Richard became more worried.

“What’s wrong, Rich?”

Richard looked at Abigail pathetically, “I’m afraid when Cain returns something horrible is going to happen.”

Then he looked suddenly determined.

“But don’t worry, Abigail. I promise no harm will come to you. Everything will be under control. Even if it takes the last thing I will ever do.”

“My hero.” Abigail said solemnly.

Eze Chima came in, “Madam, is everything all right?” he glared at Richard, “Why did you drive in like that?”

Richard glared back at him, “Like what, old man?”

“Like a maniac.”

The driver clenched his hands into a fist and advanced towards the gatekeeper. “Keep a civil tongue in your mouth, old man!
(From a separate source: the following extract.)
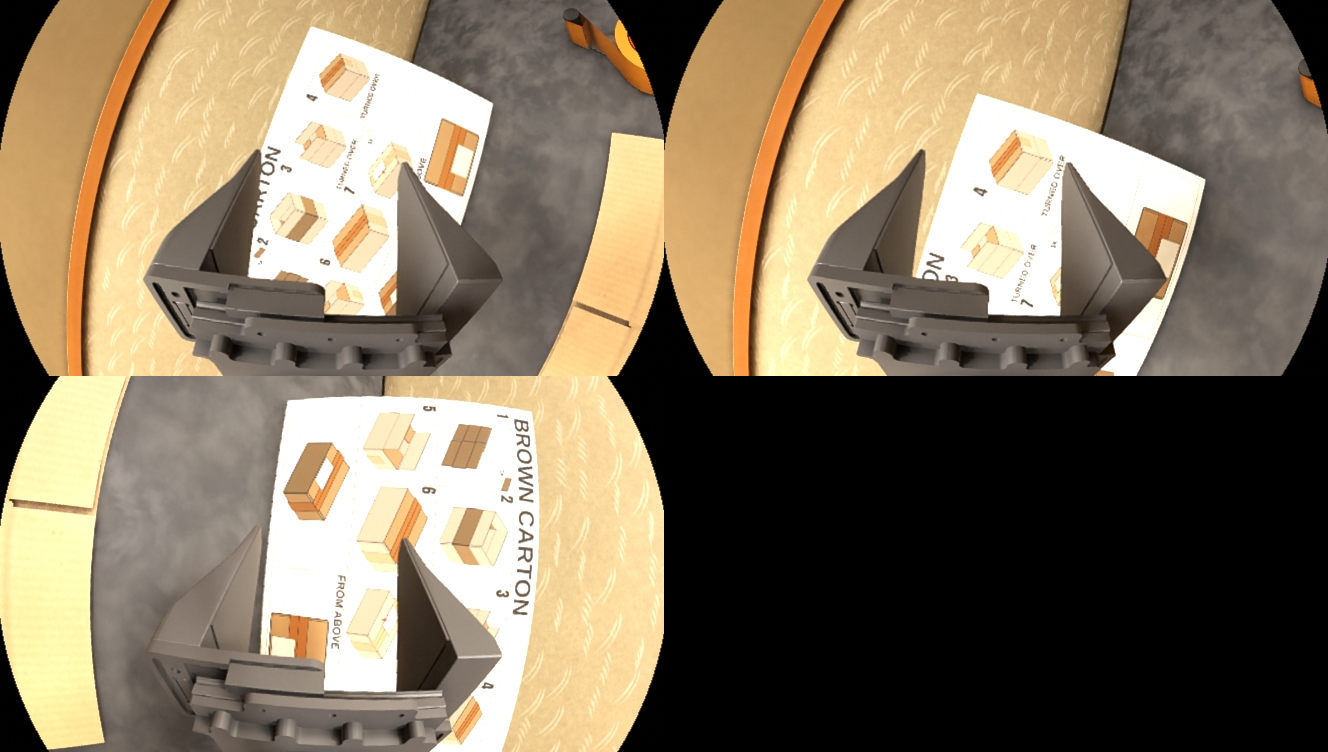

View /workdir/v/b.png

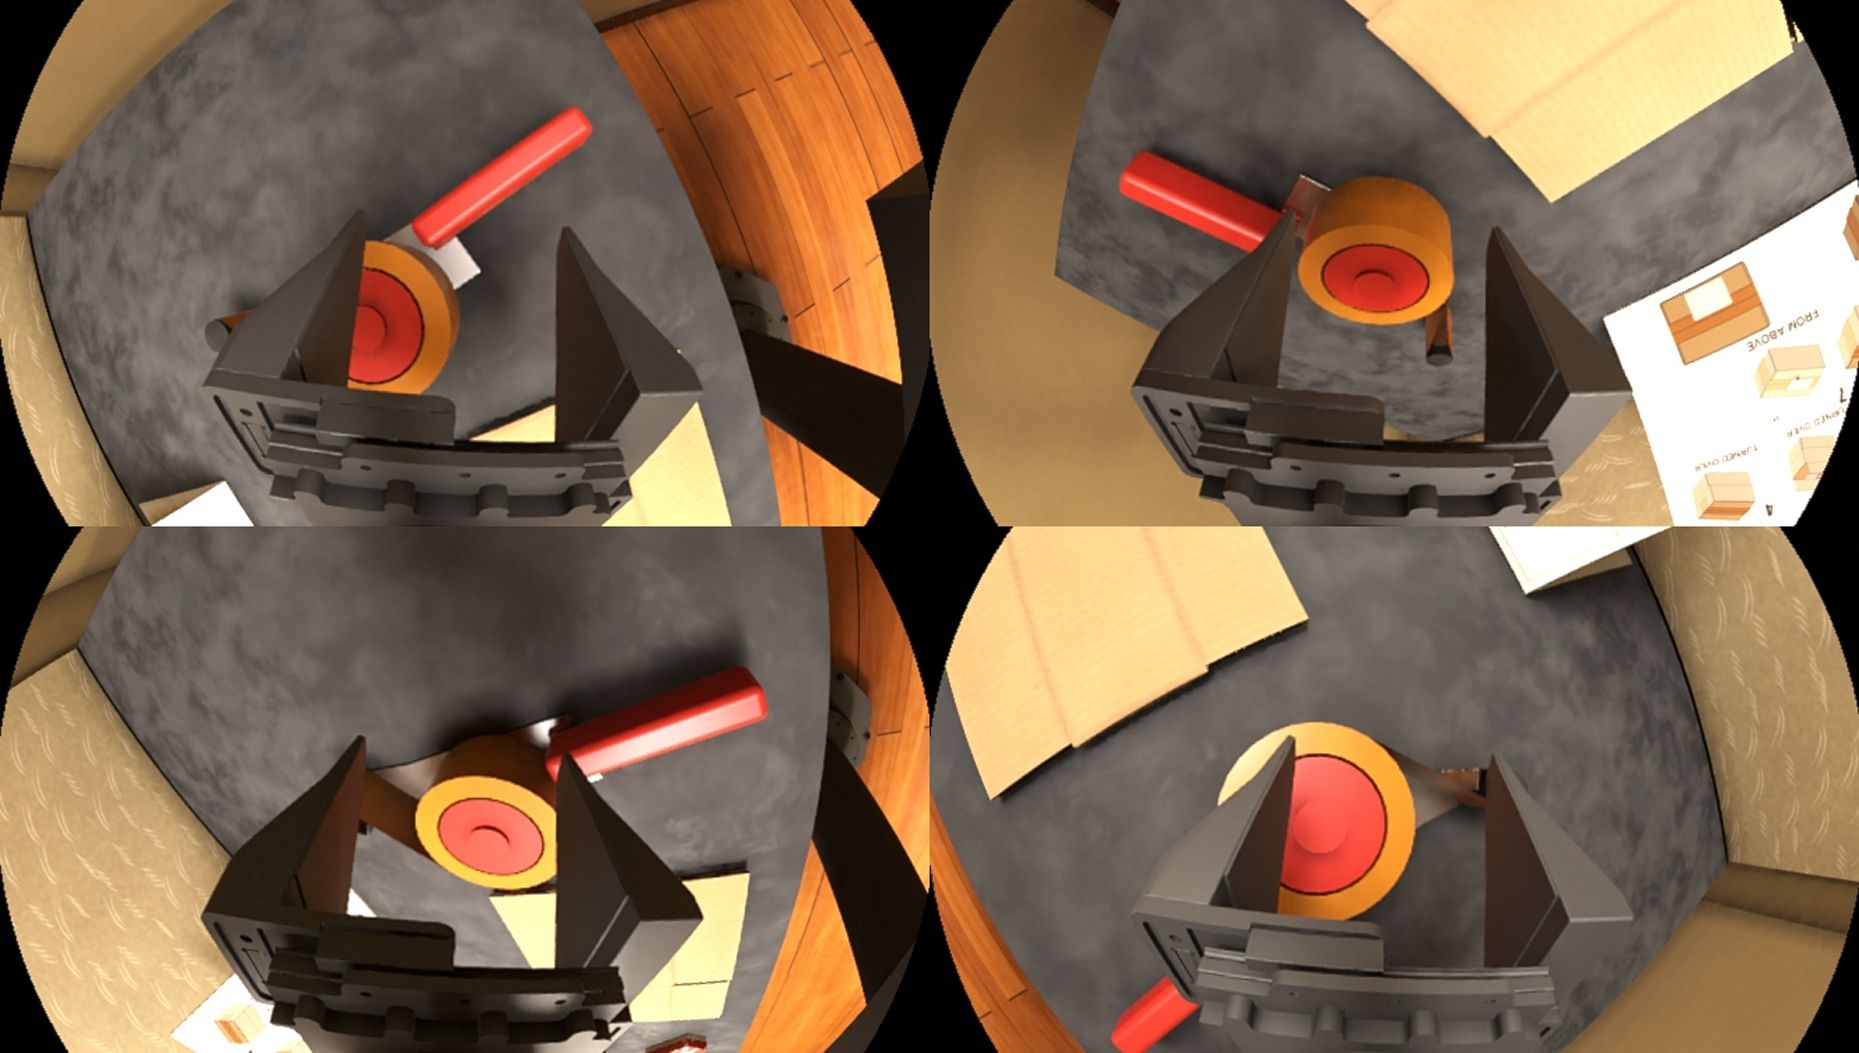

Or I keep them for you.”

“Richard!” Abigail lashed at him, “What came over you? This man is old enough to be your grandfather. Are you insane?”

“Leave him, madam. Let him show his stunt, I’m not as feeble as he may be thinking I am.”

“Apologise right now, Richard!” she commanded.

Richard unclenched his fist and said, “I’m sorry, sir. That was very rude of me, please forgive me. I didn’t know what really came over me. It must have been the stress.”

Eze Chima smiled, “It’s okay, I shouldn’t have spoken in such a tone to you either.” He turned to Abigail, “Is everything okay here, madam?”

“Everything is fine,” she replied, “We were only discussing the obvious.”

“I was worried.”

“All’s fine. You can go.”

The gatekeeper left.

“I must have lost my head in anger. I almost beat up that man.”

Abigail smiled, “How are you sure you can beat him in a fight?”

“That old man? Come on, Abigail, give unto me a break.”

“He’s an ex-soldier. He fought in the Civil War in 1968. Believe ye me, he would break your bones.”

“You didn’t tell me that before.”

And truly, if Richard had heard about the old gatekeeper’s ordeals in the final battle of the Civil War in the year 1970, he would have kowtowed before Eze. For the old gatekeeper was one of the bravest soldiers in his own time.